The objective of Cecere’s vision of decision support in supply chain planning is to leverage data to its fullest. Achieving that goal has been challenging. During an interview about supply chain planning in the digital age, the SupplyChainBrain (SCB) staff asked Madhav Durbha, Vice President of Industry Strategy at Kinaxis, “In the past, the biggest dream of supply chain planners was they wanted more information. Now they have the information, but are they making the best use of it? Are they inundated, are they flooded by it, or can they actually turn it into something actionable to create more accurate plans in the supply chain?”[3] Like Cecere, Durbha sees a real need to break data silos and leverage information in a new way. He responded to the questions asked by the SCB staff this way:

“[Supply chain planners] are absolutely flooded with a lot of information. The data sources and the types of data are exploding. … What’s limiting them, from a supply chain planning perspective, is … the technologies and the paradigms under which most of the companies are working today. These paradigms have been around for 20 years. These are typically batch-oriented, you do a demand plan, and then you push it over to supply plan. Then you do capacity planning, so on and so forth. In such a very linear cadence-oriented processes, where there are multiple handoffs, there’s typically a lot of silos in that and a lot of latency in that. But the need of the hour really is the … the ability to know sooner and act faster, and they’re not able to do that. It’s like engaging in modern warfare, using swords and horses.
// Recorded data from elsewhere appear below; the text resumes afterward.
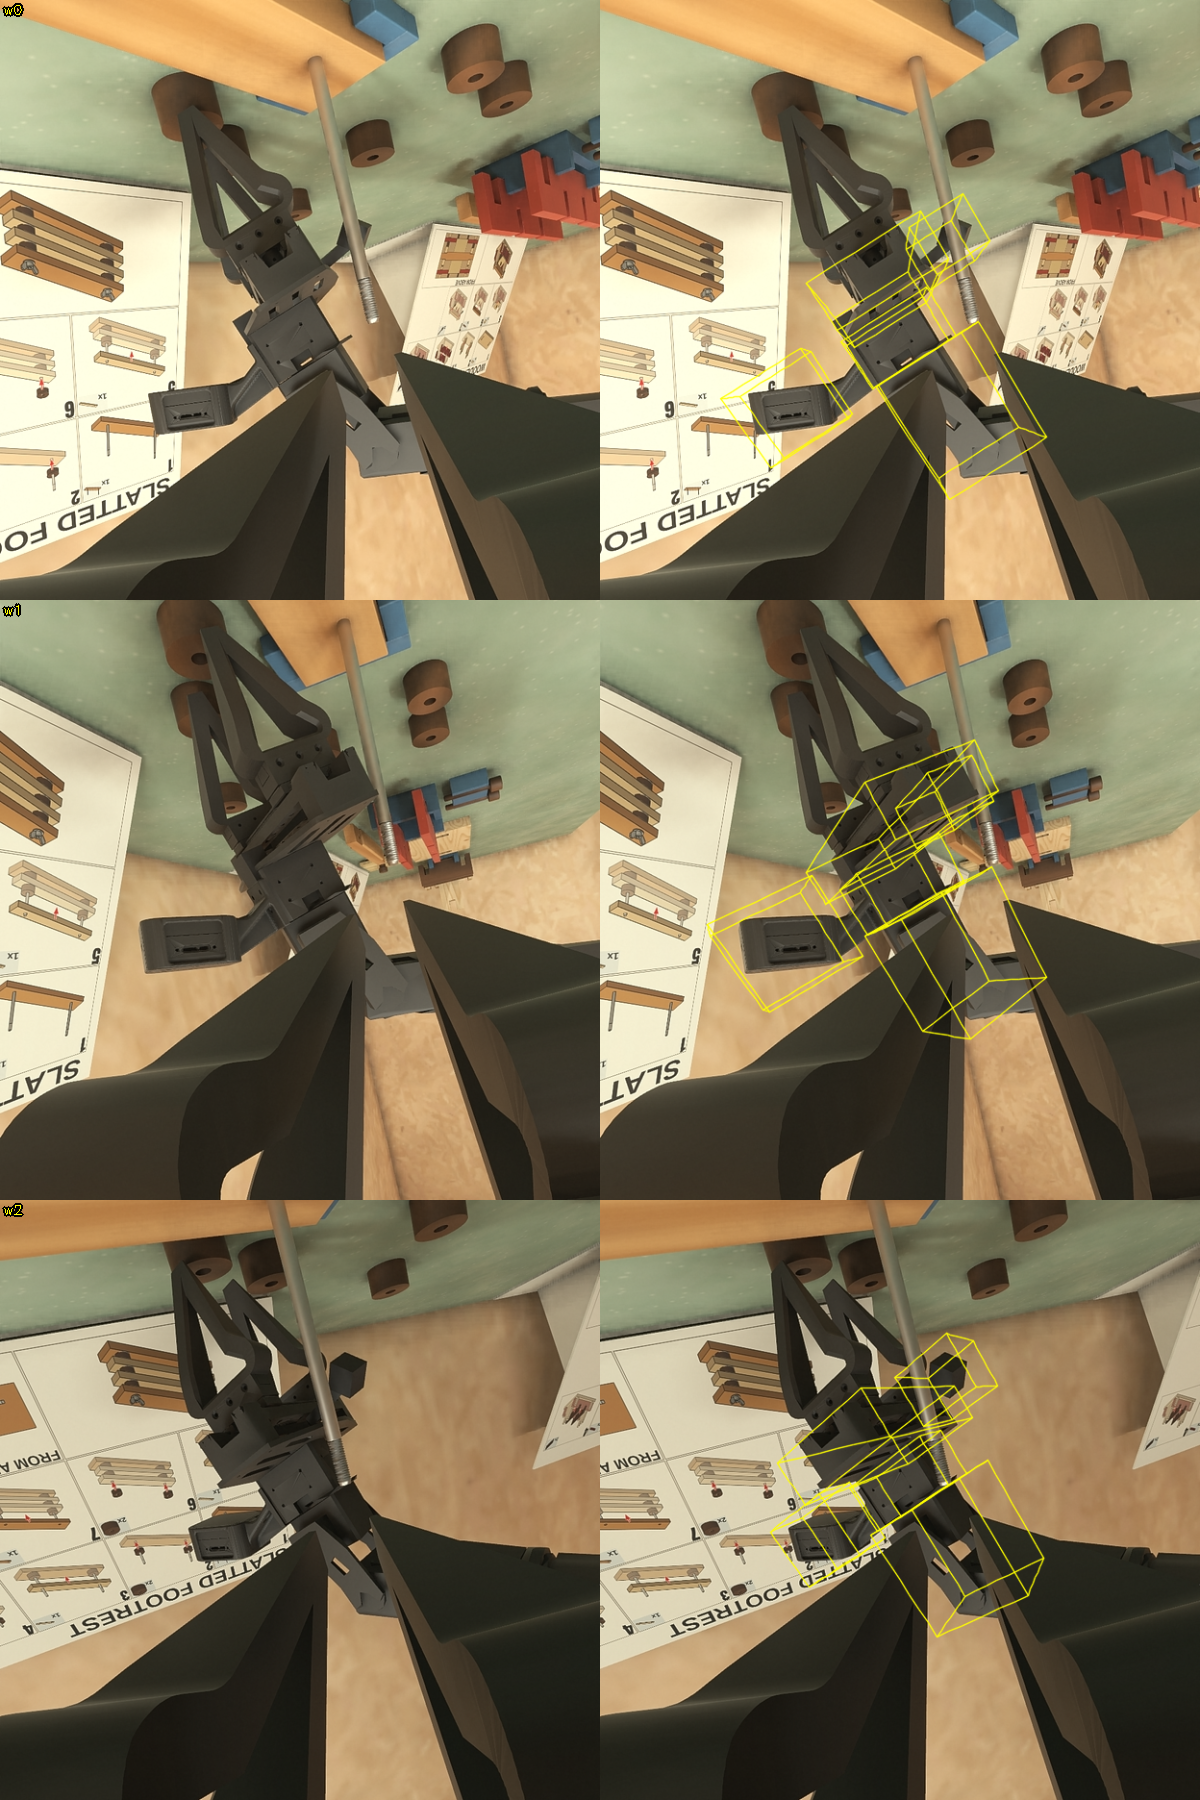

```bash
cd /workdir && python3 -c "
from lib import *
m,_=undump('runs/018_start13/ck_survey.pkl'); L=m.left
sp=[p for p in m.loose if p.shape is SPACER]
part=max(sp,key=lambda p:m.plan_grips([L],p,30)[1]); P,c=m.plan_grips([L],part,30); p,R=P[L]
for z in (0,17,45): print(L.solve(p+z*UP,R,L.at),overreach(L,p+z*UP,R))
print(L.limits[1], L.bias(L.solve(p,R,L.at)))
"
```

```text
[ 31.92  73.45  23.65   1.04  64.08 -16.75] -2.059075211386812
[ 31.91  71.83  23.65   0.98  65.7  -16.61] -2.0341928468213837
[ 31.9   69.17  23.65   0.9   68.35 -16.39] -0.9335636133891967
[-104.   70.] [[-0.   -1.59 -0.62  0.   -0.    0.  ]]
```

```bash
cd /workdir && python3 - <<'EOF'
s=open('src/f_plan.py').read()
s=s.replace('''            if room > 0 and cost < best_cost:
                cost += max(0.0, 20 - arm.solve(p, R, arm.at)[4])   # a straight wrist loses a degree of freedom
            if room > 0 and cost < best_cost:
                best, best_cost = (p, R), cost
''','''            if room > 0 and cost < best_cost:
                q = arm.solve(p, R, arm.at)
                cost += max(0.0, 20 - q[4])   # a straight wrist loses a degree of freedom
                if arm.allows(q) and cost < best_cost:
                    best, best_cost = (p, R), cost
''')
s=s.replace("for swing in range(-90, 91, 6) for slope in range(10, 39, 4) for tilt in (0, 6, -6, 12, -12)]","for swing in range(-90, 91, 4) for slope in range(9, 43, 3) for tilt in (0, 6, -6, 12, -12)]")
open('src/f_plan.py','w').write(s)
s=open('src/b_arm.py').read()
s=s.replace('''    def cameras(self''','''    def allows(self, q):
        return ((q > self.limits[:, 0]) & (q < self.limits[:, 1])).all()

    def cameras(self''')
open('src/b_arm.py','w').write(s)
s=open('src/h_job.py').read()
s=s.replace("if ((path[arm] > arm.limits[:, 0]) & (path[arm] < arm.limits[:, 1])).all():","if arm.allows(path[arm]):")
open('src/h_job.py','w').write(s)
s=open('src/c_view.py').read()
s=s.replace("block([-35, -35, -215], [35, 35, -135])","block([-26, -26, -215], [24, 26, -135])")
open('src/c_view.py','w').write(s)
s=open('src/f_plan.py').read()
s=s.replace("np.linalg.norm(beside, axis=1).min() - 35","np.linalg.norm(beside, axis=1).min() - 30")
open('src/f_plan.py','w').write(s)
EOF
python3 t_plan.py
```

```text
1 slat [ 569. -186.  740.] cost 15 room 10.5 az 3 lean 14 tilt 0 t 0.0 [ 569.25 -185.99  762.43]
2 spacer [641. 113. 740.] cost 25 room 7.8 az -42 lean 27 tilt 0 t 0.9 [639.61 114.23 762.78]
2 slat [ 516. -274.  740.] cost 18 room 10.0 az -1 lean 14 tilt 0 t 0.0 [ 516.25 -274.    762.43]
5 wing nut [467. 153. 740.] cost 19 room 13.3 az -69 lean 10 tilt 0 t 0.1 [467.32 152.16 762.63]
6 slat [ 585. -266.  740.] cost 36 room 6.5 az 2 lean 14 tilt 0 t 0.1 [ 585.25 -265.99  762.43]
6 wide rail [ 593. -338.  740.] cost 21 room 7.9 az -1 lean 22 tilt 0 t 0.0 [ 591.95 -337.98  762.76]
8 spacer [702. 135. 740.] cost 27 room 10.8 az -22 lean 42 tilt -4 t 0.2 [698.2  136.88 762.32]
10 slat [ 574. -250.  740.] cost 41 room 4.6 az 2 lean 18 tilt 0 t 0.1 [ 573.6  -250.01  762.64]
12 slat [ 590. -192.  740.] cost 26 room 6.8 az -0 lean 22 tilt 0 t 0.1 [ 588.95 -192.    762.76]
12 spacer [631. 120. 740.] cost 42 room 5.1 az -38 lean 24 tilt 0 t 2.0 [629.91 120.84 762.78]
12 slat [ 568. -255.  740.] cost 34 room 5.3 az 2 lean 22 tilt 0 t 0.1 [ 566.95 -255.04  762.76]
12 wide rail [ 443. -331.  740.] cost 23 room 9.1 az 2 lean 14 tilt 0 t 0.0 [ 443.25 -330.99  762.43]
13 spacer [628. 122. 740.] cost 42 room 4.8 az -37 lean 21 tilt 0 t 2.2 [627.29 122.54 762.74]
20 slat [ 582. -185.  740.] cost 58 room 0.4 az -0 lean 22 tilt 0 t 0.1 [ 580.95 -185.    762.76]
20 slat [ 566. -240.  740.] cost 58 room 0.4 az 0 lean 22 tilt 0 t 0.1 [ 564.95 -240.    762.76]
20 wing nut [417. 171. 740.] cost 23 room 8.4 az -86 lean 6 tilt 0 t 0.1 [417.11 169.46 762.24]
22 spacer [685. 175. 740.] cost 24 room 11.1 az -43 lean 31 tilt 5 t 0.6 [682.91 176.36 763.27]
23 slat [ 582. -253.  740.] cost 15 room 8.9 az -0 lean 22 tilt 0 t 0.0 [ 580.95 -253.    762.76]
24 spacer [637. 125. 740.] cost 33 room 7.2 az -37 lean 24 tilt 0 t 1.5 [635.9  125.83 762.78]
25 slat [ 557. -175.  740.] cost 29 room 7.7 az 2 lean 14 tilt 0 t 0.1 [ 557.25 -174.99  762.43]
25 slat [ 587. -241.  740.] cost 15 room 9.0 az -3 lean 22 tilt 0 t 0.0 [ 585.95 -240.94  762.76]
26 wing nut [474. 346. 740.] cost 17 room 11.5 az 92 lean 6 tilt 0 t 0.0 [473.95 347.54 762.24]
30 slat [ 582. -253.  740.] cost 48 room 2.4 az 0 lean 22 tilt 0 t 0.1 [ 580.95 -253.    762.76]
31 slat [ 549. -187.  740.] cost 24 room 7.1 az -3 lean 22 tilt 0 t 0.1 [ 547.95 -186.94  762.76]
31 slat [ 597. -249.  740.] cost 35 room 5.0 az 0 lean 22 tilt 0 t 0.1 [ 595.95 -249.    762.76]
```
Cecere asserts most planners begin planning from the supply side. She believes they should start from the customer side. She explains, “[There needs to be] a focus on customer-centric processes that combine replenishment, transportation and order management optimization logic along with Available-to-Promise and Allocation rule sets.” Her most interesting concepts focus on perspective. She believes too many planners focus on orders as a signal of demand instead of appropriate customer-related data. She explains, “The use of a rules-based ontology to combine customer and product strategies while recognizing that an order is not an order and a customer is not a customer. Using channel data, the solution will enable outside-in processes from the customer back. The new solution will enable the orchestration of substitution logic, and give preference to replenishment based on customer prioritization and market requirements. Today, companies orchestrate replenishment based on orders. The issue? The order is not a good representation of true demand. The new solutions overlay software robots to enable the autonomous supply chain to sense, learn and act while driving bi-directional orchestration.”

 

Concluding thoughts

 

Although companies need to lean heavily on data and artificial intelligence, human planners are still required. There’s a reason Cecere stressed “decision support” as the new planning paradigm. Human planners are being supported; but, they need information age tools to help them. Durbha observed, “[Planners, at the very least,] need to run a plan overnight to come back with an answer tomorrow. We live in the world of Uber. When I … ask for a ride, 5 minutes later the car shows up. That’s the world we live in today, and it’s exactly the same paradigm that is needed for planning, as well. They’re not able to do that, the planners are exporting the plans from these batch engines into Excel spreadsheets and trying to do as much as they can within these Excel spreadsheets, and that is causing lot of Excel proliferation within organizations as well. And inconsistencies and scope of increased manual errors, that’s part of the challenge.” The technologies noted by Cecere will help bring planners into the information age and help their companies transform into digital enterprises. Decisions remain a critical part of every business and decision support should be widely embraced at all levels of an organization.

 

Footnotes
[1] Lora Cecere, “Head Scratcher,” Supply Chain Shaman, 25 April 2019.
[2] Michael C. Mankins and Lori Sherer, “Creating value through advanced analytics,” Bain Brief, 11 February 2015.
[3] Melissa Clow, “Supply chain planning in the digital age,” Kinaxis Blog, 30 June 2017.